Mme Marie-Madeleine Dieulangard a souligné que ce budget présentait, à structure constante, une augmentation de 4,5 % qui représentait un effort de solidarité accru dont on pouvait se féliciter. Elle a rappelé que le problème administratif du délai d'agrément des accords dans le secteur social et médico-social se résoudrait dans la mesure où les accords seraient réputés agréés à la date à laquelle ils avaient été conclus et que les établissements sociaux et médico-sociaux recevraient donc les aides légales auxquelles ils ont droit. Concernant l'insertion des bénéficiaires du RMI, elle a rappelé que, dans le cadre du programme de lutte contre les exclusions, le Gouvernement avait prévu un accompagnement spécial pour les chômeurs de longue durée et elle s'est interrogée sur les insuffisances de l'action des départements en matière d'insertion. Elle a observé que le mécanisme d'intéressement à la sortie du RMI prévu dans la loi du 29 juillet 1998 aboutissait dans un premier temps à un maintien, dans les effectifs du RMI, d'allocataires en voie de réinsertion professionnelle.

Concernant les personnes titulaires de l'AAH en raison d'une dépendance alcoolique, elle a estimé que, dans ce cas, l'attribution de l'allocation se justifiait compte tenu de l'état de dégradation physique atteint par les victimes après plusieurs années de dépendance.

M. Philippe Nogrix a rappelé que les départements avaient consenti à un réel effort pour améliorer le nombre de places destinées aux personnes handicapées au cours de ces dernières années et il a remarqué que l'action des départements, dans le cadre des lois de décentralisation, ne devait pas être injustement critiquée.

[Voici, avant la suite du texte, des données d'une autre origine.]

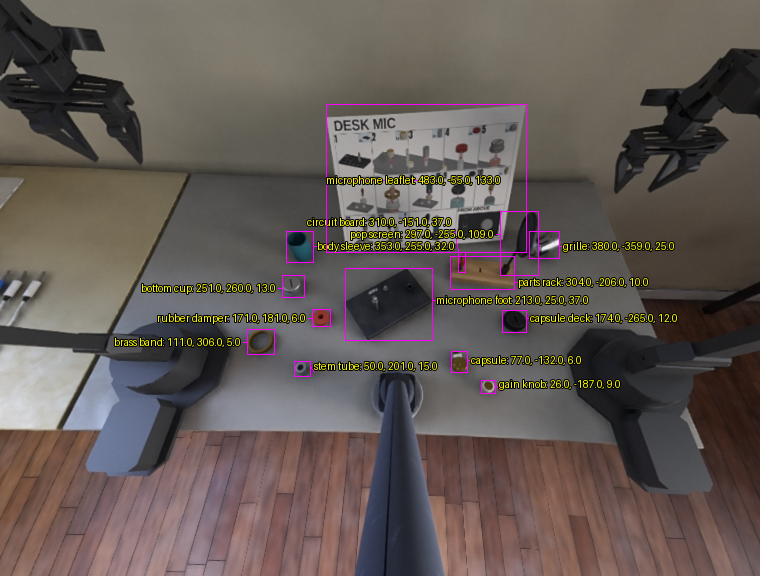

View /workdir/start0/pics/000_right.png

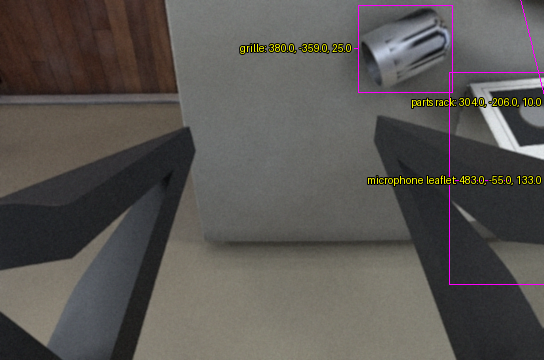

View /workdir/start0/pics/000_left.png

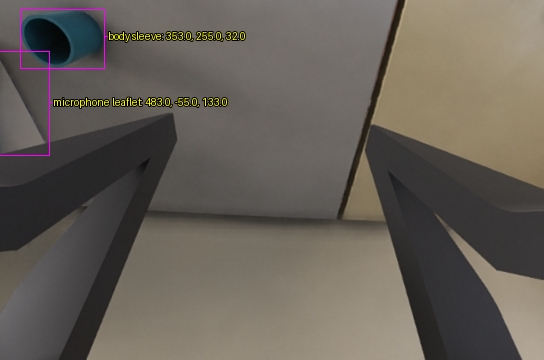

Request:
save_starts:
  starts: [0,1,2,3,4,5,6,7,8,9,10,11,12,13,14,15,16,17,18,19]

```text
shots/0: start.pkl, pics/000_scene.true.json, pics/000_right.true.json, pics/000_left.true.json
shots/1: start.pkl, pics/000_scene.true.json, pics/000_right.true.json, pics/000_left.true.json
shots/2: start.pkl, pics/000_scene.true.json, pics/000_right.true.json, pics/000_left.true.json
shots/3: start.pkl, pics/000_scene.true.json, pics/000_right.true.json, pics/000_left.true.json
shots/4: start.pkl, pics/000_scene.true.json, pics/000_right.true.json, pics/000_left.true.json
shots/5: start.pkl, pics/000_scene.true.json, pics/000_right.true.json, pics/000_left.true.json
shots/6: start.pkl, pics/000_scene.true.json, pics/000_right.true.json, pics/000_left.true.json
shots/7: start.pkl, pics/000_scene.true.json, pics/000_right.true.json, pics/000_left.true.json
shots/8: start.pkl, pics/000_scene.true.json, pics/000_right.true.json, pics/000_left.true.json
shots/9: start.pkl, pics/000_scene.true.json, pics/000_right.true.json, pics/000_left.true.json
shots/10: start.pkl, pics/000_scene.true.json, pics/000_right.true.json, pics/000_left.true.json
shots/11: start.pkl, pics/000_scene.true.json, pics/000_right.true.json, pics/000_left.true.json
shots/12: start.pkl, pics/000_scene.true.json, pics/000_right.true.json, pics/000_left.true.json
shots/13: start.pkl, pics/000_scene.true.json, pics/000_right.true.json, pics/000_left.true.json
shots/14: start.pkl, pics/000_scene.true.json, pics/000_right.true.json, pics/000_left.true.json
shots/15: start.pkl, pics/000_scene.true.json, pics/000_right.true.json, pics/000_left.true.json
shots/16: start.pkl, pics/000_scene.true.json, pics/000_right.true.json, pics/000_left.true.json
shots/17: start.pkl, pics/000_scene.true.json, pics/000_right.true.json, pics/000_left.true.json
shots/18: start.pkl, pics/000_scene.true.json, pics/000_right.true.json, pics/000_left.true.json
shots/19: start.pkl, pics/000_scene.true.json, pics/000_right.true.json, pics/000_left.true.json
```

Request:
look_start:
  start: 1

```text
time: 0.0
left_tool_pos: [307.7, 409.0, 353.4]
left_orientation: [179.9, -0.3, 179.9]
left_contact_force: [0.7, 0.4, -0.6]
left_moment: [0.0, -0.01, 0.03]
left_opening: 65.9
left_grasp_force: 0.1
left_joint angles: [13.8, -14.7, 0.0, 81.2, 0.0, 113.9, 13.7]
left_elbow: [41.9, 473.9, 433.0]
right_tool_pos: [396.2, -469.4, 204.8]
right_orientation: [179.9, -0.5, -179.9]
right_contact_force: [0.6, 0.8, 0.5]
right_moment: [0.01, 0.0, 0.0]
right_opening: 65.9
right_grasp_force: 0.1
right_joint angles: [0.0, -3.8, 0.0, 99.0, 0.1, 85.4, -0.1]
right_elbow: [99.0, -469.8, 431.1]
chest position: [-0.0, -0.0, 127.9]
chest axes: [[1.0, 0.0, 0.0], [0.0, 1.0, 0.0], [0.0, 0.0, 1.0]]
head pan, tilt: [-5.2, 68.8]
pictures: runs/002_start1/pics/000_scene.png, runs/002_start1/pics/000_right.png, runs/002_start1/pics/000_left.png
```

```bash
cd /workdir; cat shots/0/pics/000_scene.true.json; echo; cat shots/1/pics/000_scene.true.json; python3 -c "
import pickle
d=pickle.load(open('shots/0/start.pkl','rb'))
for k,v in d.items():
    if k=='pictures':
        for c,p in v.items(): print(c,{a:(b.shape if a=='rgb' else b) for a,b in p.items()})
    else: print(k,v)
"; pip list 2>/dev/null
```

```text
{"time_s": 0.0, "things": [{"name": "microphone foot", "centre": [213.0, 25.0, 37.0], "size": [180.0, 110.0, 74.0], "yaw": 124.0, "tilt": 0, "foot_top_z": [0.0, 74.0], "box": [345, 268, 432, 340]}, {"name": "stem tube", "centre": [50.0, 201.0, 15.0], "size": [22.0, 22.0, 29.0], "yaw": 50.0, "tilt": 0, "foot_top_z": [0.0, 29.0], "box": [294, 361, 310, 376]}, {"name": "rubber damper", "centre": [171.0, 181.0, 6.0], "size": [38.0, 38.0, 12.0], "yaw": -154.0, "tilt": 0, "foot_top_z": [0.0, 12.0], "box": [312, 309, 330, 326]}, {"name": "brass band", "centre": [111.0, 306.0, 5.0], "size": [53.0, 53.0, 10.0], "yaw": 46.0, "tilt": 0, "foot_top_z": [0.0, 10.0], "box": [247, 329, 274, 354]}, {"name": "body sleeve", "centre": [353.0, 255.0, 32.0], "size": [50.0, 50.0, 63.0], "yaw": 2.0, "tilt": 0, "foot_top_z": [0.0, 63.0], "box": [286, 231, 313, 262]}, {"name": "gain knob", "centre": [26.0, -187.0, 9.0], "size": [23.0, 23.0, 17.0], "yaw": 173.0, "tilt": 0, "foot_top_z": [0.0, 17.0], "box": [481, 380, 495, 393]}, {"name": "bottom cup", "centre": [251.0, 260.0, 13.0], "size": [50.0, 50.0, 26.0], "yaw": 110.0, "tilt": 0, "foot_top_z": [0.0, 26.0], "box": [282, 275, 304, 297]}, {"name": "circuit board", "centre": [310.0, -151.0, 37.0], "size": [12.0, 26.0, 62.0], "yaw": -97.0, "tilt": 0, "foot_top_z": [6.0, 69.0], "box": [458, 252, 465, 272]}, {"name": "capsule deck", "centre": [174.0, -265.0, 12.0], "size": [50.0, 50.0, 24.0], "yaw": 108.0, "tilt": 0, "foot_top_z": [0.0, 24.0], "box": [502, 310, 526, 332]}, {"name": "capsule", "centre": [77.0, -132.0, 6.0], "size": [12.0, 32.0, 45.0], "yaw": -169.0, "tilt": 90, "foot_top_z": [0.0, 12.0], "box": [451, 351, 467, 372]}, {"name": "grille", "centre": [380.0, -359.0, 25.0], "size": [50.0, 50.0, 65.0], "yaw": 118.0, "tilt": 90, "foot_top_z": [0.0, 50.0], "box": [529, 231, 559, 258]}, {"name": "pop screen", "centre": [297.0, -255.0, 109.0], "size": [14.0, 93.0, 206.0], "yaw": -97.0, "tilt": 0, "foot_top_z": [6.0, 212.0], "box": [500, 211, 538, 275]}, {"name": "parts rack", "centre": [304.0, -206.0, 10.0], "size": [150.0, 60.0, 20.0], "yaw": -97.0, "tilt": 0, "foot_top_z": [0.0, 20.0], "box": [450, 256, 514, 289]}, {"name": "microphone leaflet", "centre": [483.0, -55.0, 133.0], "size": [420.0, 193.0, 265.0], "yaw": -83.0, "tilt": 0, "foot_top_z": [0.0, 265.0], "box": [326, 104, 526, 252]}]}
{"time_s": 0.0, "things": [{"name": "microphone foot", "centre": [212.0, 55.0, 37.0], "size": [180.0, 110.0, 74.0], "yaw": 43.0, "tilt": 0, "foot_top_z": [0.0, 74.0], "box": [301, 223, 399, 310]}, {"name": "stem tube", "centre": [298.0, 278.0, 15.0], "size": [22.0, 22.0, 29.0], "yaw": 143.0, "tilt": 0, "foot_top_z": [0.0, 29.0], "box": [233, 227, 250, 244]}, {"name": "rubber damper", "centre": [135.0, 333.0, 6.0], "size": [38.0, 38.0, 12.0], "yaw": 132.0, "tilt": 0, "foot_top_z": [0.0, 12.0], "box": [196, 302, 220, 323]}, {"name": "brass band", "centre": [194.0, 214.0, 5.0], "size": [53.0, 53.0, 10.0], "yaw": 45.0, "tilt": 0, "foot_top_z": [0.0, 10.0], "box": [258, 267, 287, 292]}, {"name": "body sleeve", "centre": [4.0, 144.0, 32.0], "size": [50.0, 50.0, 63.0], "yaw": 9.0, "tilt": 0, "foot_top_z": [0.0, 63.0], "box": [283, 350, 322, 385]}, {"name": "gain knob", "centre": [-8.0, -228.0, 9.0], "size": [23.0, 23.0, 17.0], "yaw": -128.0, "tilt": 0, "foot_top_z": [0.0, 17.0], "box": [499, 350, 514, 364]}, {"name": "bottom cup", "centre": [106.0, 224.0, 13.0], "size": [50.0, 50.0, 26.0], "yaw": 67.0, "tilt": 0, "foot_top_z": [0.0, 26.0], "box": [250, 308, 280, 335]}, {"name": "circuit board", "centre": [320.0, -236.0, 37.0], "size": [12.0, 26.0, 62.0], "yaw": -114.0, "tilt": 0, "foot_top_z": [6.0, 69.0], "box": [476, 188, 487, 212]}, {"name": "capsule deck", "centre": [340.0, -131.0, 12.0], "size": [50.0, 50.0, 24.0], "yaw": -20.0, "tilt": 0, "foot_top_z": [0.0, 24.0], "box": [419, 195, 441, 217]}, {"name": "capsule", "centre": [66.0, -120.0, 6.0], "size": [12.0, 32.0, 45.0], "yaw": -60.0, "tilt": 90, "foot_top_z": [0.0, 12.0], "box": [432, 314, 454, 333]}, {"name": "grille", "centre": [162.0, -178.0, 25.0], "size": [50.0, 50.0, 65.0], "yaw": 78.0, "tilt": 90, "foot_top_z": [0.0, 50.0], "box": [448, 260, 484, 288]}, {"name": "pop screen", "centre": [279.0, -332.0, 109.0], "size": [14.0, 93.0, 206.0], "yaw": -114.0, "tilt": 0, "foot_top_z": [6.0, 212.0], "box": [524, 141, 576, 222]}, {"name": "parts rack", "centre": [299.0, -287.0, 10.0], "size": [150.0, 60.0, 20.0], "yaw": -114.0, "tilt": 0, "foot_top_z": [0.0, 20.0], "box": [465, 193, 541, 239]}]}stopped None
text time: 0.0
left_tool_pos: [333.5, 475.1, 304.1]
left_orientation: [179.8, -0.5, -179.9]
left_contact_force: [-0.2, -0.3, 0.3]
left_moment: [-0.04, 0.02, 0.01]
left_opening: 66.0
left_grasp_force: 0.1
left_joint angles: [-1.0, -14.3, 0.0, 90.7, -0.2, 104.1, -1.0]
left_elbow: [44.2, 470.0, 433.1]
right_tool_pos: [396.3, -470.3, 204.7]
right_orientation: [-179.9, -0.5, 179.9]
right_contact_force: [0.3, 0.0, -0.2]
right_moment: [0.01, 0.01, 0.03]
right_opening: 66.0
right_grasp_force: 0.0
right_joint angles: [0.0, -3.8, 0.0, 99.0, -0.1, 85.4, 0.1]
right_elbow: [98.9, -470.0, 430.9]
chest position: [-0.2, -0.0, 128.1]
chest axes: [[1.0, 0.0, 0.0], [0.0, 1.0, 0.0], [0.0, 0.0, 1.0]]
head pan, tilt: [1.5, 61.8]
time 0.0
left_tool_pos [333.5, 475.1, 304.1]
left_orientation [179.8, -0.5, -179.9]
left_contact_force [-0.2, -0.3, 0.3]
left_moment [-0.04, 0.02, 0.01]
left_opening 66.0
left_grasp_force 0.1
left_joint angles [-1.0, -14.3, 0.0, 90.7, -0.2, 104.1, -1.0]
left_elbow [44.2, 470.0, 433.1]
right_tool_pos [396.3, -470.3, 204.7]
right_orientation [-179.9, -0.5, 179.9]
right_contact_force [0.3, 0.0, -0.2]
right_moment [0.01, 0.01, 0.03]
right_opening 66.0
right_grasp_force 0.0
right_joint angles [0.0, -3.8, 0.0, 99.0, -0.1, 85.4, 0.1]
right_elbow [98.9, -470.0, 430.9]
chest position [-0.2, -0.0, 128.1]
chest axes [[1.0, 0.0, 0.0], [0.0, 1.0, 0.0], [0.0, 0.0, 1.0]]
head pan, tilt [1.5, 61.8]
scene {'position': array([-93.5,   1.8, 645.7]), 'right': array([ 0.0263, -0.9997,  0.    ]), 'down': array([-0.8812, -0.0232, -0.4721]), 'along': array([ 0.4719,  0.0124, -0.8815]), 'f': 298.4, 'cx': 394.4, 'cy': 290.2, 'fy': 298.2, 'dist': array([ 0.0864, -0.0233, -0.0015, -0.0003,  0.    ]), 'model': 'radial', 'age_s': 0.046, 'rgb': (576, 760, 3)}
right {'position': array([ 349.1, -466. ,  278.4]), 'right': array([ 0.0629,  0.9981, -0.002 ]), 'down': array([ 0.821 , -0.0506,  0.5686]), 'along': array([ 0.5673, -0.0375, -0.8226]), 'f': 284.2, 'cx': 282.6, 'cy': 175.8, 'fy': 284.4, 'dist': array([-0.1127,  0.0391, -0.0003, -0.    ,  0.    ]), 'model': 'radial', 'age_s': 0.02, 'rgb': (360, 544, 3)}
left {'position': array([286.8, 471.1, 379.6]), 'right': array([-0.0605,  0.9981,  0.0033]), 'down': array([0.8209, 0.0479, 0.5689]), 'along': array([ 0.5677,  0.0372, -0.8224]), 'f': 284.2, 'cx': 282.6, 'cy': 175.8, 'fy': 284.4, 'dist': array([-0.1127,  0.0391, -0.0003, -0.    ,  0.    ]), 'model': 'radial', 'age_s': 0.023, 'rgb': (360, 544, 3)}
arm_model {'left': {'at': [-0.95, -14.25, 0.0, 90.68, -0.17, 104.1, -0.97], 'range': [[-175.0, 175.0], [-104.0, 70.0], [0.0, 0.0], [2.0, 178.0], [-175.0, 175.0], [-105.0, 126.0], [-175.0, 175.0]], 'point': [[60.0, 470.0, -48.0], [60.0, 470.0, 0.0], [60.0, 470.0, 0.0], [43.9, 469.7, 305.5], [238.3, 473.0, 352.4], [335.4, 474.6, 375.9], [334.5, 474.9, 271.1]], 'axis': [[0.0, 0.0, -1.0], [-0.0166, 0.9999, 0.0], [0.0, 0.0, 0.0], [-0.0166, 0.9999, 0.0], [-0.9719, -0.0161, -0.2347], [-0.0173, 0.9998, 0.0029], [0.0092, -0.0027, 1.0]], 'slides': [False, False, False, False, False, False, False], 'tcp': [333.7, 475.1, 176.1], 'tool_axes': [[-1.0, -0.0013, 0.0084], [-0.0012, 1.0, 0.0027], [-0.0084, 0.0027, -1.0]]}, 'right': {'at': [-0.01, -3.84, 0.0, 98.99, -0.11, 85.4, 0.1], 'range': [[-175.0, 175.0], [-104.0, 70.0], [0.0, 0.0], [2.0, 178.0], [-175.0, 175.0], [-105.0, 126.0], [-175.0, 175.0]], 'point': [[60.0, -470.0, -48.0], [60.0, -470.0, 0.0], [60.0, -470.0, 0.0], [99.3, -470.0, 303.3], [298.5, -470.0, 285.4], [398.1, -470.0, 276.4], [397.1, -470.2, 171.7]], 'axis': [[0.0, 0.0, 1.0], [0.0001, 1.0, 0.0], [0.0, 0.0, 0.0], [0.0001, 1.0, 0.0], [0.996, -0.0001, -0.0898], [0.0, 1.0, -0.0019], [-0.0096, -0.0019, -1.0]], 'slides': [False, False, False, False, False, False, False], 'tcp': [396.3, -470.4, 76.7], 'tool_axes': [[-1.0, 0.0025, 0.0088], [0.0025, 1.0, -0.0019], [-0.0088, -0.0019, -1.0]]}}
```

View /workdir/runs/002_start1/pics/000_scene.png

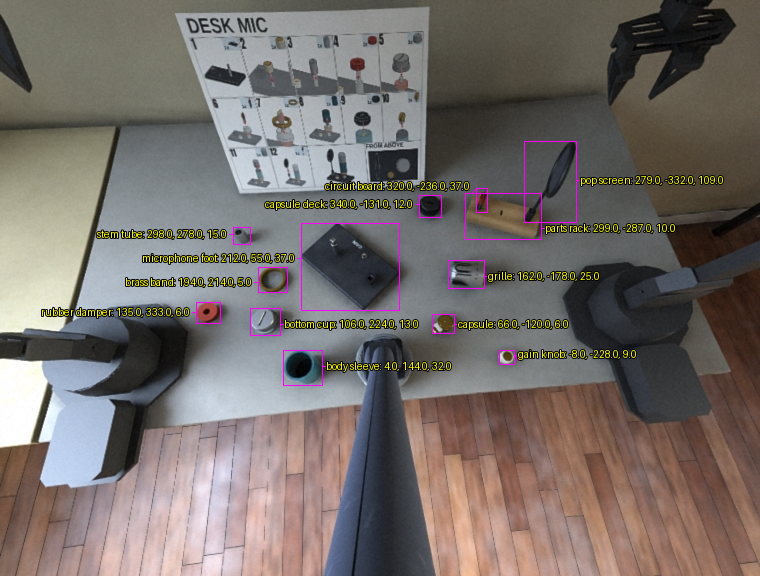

Il s'est inquiété que les flux d'entrée au RMI continuent à augmenter malgré la diminution du taux de chômage. Il a rappelé que le RMI comportait une obligation de réinsertion, ce qui n'était pas le cas en matière d'AAH, et a donc appelé à plus de rigueur dans le versement de cette allocation. Il a rappelé que, malgré les demandes transmises à la commission nationale d'agrément, prévue à l'article 16 de la loi du 30 juin 1975, le Gouvernement n'avait jamais accepté le principe du versement à titre anticipé d'aide à la réduction du temps de travail aux établissements ayant conclu un accord tant que celui-ci n'était pas officiellement agréé.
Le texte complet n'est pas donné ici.